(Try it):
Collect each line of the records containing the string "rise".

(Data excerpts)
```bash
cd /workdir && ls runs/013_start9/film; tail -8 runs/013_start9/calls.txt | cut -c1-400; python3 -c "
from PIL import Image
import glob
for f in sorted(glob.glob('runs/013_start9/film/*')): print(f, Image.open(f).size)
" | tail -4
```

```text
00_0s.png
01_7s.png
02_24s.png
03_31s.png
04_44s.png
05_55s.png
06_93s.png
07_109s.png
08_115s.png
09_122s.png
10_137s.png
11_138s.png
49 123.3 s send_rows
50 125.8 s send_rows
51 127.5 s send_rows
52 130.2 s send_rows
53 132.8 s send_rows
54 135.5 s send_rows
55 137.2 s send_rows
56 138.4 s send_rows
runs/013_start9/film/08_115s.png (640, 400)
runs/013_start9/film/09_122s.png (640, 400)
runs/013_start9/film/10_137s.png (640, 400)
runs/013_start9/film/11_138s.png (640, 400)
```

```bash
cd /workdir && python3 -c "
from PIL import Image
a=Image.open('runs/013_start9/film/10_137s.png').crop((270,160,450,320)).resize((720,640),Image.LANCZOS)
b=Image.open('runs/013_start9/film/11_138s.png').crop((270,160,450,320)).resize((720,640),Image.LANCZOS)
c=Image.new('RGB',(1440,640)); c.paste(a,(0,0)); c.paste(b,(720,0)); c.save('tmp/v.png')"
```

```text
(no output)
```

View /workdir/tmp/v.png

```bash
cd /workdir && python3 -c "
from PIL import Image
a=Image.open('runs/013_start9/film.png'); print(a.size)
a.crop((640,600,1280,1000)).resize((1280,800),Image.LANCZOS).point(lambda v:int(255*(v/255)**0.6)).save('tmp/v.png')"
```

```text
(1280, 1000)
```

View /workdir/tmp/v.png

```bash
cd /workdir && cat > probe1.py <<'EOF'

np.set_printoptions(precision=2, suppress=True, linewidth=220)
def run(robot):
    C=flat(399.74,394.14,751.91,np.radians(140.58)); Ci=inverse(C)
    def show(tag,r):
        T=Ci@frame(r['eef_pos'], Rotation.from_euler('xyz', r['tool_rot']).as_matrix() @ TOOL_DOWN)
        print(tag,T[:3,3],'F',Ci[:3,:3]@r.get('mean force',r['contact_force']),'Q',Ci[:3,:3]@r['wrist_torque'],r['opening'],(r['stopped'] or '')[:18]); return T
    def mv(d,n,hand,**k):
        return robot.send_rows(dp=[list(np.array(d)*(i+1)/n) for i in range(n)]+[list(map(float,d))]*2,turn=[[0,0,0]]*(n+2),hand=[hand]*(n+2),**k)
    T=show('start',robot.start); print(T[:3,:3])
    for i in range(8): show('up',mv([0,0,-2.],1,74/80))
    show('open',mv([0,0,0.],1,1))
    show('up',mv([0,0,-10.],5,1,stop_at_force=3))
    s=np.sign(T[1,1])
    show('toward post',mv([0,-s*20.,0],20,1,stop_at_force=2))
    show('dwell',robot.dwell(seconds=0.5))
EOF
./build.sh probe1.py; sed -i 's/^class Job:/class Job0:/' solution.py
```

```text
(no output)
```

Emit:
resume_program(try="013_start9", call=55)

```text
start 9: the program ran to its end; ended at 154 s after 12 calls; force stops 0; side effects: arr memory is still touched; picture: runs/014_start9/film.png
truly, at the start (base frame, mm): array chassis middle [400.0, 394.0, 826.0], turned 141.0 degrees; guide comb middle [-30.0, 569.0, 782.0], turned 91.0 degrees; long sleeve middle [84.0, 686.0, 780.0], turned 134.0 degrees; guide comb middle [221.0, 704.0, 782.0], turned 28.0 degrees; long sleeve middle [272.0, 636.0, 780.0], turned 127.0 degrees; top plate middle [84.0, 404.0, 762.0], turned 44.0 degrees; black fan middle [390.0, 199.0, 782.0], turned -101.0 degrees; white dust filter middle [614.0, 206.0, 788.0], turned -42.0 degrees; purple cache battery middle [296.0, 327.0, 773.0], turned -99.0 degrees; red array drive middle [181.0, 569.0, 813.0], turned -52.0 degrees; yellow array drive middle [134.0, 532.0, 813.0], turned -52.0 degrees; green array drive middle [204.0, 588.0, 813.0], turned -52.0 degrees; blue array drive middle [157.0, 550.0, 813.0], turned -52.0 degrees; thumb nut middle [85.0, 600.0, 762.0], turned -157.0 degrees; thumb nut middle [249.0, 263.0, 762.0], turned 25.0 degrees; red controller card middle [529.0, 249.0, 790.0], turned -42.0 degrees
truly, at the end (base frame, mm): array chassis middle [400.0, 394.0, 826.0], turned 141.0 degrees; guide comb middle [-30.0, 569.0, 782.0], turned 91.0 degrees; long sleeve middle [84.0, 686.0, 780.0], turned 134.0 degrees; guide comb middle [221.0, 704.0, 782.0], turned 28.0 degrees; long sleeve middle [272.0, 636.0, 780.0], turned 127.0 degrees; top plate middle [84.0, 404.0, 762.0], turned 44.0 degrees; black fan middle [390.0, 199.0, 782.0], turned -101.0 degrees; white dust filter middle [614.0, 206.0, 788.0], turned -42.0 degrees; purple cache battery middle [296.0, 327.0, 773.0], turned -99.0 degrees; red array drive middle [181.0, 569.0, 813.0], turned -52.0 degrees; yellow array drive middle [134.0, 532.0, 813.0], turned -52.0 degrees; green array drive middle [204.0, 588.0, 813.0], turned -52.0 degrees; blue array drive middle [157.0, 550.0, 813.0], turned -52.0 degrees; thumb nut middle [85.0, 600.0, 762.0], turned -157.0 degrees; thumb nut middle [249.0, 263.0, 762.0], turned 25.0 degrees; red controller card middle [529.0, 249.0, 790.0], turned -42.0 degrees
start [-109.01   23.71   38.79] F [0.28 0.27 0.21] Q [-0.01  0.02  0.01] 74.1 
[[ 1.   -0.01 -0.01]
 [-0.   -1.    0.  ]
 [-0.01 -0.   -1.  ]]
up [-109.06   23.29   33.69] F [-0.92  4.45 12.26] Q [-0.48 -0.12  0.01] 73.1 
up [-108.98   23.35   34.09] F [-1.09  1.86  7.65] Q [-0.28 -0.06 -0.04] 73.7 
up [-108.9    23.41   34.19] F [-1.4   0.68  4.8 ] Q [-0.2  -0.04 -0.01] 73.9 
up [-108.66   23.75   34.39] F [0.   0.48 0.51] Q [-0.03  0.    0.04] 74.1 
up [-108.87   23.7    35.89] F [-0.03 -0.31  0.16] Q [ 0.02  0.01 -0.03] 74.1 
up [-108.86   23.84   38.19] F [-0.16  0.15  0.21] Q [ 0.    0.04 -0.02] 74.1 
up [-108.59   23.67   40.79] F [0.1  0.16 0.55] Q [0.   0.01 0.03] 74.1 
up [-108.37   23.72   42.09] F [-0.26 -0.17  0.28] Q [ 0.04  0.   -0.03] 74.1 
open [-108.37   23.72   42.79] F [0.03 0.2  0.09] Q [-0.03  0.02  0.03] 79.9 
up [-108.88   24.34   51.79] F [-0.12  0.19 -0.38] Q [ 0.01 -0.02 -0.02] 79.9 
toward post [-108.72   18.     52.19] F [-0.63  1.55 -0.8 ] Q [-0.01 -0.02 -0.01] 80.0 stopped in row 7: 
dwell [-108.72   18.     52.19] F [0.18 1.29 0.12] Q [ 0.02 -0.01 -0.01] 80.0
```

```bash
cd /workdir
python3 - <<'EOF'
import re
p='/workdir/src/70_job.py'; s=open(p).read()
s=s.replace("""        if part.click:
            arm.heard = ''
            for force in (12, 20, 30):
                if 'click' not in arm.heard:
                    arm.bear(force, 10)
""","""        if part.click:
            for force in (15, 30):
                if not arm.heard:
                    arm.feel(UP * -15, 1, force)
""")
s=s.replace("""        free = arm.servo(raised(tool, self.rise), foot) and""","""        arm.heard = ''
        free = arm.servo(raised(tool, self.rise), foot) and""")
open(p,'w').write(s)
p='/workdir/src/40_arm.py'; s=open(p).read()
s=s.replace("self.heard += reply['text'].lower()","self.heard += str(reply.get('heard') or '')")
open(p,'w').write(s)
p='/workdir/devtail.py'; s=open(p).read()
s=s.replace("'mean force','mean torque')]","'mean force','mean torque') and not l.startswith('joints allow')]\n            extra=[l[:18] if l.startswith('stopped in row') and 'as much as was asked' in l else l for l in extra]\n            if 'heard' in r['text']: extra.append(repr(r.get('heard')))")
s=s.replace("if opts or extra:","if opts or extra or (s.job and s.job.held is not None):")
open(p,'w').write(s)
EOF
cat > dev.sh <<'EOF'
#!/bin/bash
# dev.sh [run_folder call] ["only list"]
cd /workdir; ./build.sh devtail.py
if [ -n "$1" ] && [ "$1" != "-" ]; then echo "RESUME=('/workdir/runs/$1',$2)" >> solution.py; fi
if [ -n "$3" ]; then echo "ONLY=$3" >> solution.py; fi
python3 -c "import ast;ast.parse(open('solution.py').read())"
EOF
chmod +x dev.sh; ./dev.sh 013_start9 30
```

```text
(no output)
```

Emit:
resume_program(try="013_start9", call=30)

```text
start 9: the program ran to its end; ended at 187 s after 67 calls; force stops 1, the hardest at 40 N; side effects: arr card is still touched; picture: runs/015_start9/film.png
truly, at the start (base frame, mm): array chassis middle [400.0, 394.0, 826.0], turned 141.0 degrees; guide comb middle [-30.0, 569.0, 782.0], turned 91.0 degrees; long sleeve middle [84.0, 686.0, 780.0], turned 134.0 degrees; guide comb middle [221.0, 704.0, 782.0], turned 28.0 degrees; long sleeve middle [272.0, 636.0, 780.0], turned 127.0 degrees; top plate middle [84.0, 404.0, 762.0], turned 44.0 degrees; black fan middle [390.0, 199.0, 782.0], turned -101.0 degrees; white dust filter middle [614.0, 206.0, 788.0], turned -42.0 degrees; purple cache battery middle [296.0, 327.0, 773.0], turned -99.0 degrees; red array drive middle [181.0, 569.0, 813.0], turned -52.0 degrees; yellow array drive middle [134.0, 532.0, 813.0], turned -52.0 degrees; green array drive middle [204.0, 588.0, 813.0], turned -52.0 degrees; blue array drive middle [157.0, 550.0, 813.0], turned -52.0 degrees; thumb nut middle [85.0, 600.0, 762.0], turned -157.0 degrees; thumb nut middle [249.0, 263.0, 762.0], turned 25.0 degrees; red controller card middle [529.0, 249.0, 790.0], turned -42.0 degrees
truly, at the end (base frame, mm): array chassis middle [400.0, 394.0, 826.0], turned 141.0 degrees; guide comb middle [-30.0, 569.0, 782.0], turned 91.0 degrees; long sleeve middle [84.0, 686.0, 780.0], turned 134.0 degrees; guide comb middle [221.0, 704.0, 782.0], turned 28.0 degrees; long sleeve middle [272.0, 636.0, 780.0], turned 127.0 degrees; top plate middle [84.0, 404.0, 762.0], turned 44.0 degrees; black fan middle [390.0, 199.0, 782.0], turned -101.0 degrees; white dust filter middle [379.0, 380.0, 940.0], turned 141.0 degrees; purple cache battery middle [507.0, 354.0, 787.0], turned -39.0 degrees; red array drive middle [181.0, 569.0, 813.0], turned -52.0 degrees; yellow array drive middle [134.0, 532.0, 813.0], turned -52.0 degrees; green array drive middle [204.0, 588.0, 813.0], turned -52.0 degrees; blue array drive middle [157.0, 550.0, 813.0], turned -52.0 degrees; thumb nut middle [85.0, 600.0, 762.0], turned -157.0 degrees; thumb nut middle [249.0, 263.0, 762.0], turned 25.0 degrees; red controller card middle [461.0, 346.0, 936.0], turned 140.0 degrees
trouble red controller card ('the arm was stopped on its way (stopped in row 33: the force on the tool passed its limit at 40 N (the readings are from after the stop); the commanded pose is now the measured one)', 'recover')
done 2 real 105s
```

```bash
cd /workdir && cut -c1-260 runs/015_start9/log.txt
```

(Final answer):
s=s.replace("""        free = arm.servo(raised(tool, self.rise), foot) and""","""        arm.heard = ''
        free = arm.servo(raised(tool, self.rise), foot) and""")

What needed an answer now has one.